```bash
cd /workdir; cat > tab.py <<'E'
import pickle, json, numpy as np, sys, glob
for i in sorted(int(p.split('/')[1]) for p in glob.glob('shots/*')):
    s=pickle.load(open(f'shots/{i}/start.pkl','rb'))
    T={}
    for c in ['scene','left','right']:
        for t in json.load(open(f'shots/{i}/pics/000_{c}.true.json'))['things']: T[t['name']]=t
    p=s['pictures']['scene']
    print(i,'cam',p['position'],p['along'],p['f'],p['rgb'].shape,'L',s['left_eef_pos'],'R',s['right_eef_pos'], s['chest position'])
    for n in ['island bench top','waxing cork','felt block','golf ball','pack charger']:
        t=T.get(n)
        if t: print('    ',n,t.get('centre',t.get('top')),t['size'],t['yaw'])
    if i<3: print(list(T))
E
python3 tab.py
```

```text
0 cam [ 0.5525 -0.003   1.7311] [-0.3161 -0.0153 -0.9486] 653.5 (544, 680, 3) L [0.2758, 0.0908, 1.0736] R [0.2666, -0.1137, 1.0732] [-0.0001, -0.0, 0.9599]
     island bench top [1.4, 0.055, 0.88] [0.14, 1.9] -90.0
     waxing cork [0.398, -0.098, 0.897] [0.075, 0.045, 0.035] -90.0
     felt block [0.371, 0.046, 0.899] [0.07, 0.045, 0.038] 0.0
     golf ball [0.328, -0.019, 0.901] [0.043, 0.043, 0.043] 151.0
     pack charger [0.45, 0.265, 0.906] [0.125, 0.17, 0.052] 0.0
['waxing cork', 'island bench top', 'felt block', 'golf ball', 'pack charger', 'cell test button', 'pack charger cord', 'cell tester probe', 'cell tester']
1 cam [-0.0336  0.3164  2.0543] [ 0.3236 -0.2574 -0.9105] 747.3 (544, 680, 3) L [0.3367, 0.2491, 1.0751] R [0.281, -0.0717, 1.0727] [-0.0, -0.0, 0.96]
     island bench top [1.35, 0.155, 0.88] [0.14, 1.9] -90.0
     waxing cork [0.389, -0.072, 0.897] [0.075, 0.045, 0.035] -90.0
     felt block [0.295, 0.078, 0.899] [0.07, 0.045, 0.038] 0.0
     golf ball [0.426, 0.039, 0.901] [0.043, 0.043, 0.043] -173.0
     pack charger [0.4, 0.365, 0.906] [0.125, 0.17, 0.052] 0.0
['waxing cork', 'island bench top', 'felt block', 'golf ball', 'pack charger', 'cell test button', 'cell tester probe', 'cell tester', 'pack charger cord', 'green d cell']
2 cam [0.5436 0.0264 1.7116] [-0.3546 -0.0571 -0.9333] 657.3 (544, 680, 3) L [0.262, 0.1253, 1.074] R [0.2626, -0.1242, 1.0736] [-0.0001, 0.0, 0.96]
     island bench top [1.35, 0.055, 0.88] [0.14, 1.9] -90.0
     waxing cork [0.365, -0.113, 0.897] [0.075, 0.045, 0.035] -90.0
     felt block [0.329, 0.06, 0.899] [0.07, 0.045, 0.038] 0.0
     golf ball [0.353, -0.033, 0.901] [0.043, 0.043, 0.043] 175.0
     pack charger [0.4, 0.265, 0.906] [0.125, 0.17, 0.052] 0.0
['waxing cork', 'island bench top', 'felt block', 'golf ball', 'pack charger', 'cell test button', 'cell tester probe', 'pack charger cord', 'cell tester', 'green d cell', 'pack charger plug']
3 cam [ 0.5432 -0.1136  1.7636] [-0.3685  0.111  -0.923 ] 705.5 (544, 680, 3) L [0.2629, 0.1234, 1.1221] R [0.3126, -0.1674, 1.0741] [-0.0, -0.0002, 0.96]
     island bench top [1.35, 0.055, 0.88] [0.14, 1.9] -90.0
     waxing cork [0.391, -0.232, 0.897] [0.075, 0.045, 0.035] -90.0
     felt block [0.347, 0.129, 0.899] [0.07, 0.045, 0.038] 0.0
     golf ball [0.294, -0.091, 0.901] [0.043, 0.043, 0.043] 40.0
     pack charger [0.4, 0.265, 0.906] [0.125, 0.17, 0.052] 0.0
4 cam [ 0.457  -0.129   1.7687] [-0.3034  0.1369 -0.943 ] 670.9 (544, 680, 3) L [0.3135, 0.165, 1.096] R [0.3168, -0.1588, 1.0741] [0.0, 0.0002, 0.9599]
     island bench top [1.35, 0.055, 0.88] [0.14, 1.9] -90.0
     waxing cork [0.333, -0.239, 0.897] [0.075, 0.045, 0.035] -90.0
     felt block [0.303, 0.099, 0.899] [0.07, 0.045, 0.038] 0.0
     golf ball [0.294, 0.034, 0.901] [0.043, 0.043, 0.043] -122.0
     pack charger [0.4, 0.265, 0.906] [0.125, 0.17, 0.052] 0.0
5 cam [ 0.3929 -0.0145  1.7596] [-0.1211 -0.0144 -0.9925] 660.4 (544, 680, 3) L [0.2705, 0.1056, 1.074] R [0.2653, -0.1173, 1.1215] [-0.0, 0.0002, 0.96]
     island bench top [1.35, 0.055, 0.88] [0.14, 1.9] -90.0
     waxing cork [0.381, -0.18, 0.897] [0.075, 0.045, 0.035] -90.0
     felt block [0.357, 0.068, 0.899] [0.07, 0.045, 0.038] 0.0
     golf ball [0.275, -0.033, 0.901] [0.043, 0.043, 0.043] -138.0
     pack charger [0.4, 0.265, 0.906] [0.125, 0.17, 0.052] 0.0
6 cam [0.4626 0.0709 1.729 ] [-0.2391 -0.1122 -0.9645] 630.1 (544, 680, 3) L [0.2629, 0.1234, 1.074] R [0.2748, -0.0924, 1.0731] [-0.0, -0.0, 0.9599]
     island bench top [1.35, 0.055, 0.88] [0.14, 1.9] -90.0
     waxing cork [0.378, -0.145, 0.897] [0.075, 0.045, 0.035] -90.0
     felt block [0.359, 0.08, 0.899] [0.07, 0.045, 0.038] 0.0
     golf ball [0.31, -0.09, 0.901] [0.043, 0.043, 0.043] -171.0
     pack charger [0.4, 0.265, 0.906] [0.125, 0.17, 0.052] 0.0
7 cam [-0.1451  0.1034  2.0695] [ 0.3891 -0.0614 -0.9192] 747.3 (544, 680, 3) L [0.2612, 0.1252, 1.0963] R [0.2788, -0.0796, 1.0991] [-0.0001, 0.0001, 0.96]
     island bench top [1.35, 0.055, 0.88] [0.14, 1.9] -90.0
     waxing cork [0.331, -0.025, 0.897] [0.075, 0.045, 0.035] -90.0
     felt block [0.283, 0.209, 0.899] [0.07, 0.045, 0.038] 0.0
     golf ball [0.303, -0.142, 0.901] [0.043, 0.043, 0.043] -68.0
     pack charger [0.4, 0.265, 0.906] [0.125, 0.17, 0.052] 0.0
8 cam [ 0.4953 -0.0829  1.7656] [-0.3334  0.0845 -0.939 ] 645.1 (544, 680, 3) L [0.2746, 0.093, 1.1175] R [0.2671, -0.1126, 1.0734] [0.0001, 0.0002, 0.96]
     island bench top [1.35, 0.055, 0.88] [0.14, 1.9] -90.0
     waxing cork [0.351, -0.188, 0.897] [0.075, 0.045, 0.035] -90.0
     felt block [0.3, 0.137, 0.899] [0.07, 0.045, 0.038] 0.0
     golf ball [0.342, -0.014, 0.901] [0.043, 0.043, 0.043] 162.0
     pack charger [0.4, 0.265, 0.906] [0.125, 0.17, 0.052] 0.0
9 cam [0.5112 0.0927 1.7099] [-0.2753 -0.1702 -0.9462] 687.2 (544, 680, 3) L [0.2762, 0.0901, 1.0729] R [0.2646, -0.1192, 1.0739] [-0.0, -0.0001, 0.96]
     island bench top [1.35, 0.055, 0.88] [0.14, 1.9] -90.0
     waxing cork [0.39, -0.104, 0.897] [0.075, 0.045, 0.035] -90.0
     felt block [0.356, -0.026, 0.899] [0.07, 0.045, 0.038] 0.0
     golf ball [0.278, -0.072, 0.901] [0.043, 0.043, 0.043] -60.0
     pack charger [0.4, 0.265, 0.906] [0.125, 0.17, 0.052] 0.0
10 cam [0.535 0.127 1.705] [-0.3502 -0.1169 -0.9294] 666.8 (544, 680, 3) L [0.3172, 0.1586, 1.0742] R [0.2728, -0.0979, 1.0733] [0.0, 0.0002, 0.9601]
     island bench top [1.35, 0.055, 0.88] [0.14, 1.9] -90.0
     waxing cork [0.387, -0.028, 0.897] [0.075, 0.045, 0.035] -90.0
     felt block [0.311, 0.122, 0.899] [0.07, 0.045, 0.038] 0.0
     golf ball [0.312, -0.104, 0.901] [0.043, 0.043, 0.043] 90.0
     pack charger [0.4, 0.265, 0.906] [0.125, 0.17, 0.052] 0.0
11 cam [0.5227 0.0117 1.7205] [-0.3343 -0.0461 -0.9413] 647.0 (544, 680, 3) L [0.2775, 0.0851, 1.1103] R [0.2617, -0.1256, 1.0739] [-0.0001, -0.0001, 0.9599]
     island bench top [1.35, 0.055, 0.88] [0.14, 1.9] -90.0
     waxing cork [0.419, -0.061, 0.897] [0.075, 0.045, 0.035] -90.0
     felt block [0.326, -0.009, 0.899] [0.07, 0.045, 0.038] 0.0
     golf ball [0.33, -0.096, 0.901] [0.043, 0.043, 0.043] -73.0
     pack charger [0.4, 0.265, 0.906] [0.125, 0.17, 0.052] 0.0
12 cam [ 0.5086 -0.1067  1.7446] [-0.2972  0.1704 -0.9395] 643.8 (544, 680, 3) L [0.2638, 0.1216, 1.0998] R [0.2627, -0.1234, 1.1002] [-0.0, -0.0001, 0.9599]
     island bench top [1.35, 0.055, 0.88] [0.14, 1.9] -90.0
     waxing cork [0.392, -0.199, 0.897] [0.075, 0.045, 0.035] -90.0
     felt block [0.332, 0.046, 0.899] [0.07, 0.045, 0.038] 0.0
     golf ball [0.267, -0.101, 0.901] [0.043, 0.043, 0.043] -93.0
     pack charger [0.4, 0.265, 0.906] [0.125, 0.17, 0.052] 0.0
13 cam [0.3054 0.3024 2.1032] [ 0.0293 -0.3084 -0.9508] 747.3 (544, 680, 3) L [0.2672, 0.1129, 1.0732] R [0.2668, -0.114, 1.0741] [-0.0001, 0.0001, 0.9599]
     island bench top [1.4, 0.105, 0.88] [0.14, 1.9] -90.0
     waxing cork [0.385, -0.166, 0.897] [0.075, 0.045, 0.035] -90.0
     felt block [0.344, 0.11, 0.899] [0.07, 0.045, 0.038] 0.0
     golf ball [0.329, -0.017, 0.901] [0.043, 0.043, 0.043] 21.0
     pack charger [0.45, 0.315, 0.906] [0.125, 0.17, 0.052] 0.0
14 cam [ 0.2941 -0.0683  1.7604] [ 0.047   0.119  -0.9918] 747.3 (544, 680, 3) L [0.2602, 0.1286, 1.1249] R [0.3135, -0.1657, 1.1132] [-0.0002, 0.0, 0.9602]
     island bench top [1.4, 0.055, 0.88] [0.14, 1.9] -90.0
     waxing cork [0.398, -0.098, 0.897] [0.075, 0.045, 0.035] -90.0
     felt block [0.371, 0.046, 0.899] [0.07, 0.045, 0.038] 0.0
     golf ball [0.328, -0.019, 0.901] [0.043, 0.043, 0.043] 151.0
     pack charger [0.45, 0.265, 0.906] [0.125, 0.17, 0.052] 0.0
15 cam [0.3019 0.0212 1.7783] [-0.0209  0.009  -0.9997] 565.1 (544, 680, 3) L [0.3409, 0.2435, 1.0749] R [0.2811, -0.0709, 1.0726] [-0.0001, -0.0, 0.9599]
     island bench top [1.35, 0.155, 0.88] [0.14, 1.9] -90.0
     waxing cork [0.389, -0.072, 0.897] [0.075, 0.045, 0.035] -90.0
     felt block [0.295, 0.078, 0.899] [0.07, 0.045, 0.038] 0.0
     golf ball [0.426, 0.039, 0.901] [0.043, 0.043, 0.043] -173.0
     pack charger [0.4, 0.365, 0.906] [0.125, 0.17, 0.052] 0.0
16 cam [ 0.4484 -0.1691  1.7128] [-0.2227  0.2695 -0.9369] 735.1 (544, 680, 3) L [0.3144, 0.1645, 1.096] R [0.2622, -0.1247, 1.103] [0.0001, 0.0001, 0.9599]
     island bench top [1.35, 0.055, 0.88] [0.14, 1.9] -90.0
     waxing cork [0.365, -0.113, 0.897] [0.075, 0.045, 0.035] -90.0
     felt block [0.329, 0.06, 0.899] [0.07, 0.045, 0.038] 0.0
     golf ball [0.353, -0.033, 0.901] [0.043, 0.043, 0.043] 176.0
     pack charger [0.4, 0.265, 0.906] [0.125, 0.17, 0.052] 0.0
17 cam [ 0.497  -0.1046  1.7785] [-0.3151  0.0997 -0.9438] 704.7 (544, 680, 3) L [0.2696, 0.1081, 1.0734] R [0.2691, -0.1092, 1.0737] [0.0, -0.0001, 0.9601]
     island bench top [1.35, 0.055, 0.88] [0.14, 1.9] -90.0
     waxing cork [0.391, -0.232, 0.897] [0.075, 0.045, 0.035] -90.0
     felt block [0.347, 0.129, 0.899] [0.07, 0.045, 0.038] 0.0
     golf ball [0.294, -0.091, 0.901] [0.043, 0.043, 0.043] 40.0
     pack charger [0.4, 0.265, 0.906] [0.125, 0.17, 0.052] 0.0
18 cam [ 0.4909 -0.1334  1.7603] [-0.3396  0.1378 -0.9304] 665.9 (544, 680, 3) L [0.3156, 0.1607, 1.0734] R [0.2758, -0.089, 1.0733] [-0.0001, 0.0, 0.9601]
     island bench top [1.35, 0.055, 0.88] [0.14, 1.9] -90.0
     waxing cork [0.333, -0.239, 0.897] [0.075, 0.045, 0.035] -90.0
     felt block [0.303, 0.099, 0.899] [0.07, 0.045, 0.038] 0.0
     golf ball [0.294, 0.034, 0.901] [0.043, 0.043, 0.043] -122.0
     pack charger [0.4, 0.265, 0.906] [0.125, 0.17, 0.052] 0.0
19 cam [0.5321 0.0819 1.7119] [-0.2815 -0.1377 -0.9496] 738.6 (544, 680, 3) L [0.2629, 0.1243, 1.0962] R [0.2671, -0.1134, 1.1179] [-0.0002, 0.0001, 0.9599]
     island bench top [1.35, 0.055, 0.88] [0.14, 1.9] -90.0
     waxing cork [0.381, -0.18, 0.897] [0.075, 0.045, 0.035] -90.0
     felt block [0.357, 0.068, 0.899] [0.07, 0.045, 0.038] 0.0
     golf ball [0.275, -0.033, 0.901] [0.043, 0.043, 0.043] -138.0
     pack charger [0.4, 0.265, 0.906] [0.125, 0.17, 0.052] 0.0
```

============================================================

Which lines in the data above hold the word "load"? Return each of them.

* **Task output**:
    s=pickle.load(open(f'shots/{i}/start.pkl','rb'))
        for t in json.load(open(f'shots/{i}/pics/000_{c}.true.json'))['things']: T[t['name']]=t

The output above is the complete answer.